La Milicia Bolivariana es eso: una puesta en escena que busca impresionar, pero que al mirarla de cerca roza lo cómico. Uniformes 'molones', sí, pero llevados por quienes jamás pisaron una academia militar. No son soldados: son trabajadores públicos obligados, abuelos que deberían estar en casa, jóvenes que se prestan para la foto. Lo que intimida no es su capacidad de combate, sino su número y su función. Porque su verdadero poder no está en las armas, sino en la vigilancia, y en un caladero de votos garantizados para la revolución. Cada uno de esos milicianos es un ojo, un oído, un testigo que reporta cualquier gesto de inconformidad. Su rol no es defender al país de una invasión extranjera: es mantener a raya al vecino, sofocar la chispa de protesta, reforzar la red de miedo que sostiene al régimen.
Lo risible se vuelve perturbador cuando se entiende el papel de esta fuerza. Son millones de inscritos en registros dudosos, pero suficientes para inundar la narrativa oficial y llenar plazas en desfiles televisados. Acompañan a los colectivos armados como complemento perfecto: ellos intimidan desde las motos, la Milicia lo hace desde la cercanía cotidiana. La revolución les viste con uniforme de élite, les entrega fusiles relucientes –muchos sin munición– y les proclama guardianes de la patria. Pero lo que de verdad representan es una red civil militarizada al servicio de la represión.
Más generales que soldados
Frente a esa imagen, el ejército regular luce aún más descompuesto. La fuerza armada de un país con casi más generales que soldados, con hambre en los cuarteles y mandos intermedios desmotivados. Solo se salva la cúpula: un núcleo de altos oficiales unidos por negocios ilícitos y lealtades de sangre, un bloque cerrado que jamás ha cedido a los cantos de sirena de la oposición. Esa élite no defiende la patria: defiende su supervivencia y sus fortunas.
En este escenario se inserta la crisis actual, diferente a todas las anteriores.
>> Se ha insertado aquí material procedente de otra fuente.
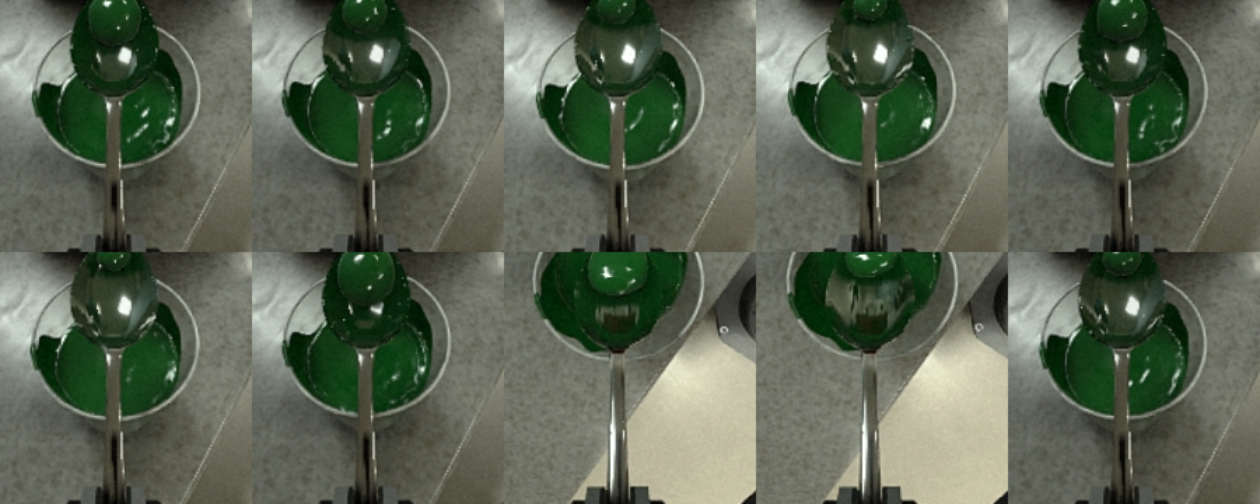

La Administración estadounidense ya no trata al chavismo como un problema polítiico, sino como un cártel de narcotráfico con alcance global. Eso convierte a sus figuras más visibles en objetivos militares legítimos, bajo la lógica de la seguridad de EE.UU. Una invasión abierta es improbable, pero no así las operaciones quirúrgicas, los ataques selectivos, las capturas. El despliegue naval en el Caribe no es mera exhibición: es un recordatorio de que, esta vez, el poder externo puede tocar directamente los intereses vitales de la cúpula.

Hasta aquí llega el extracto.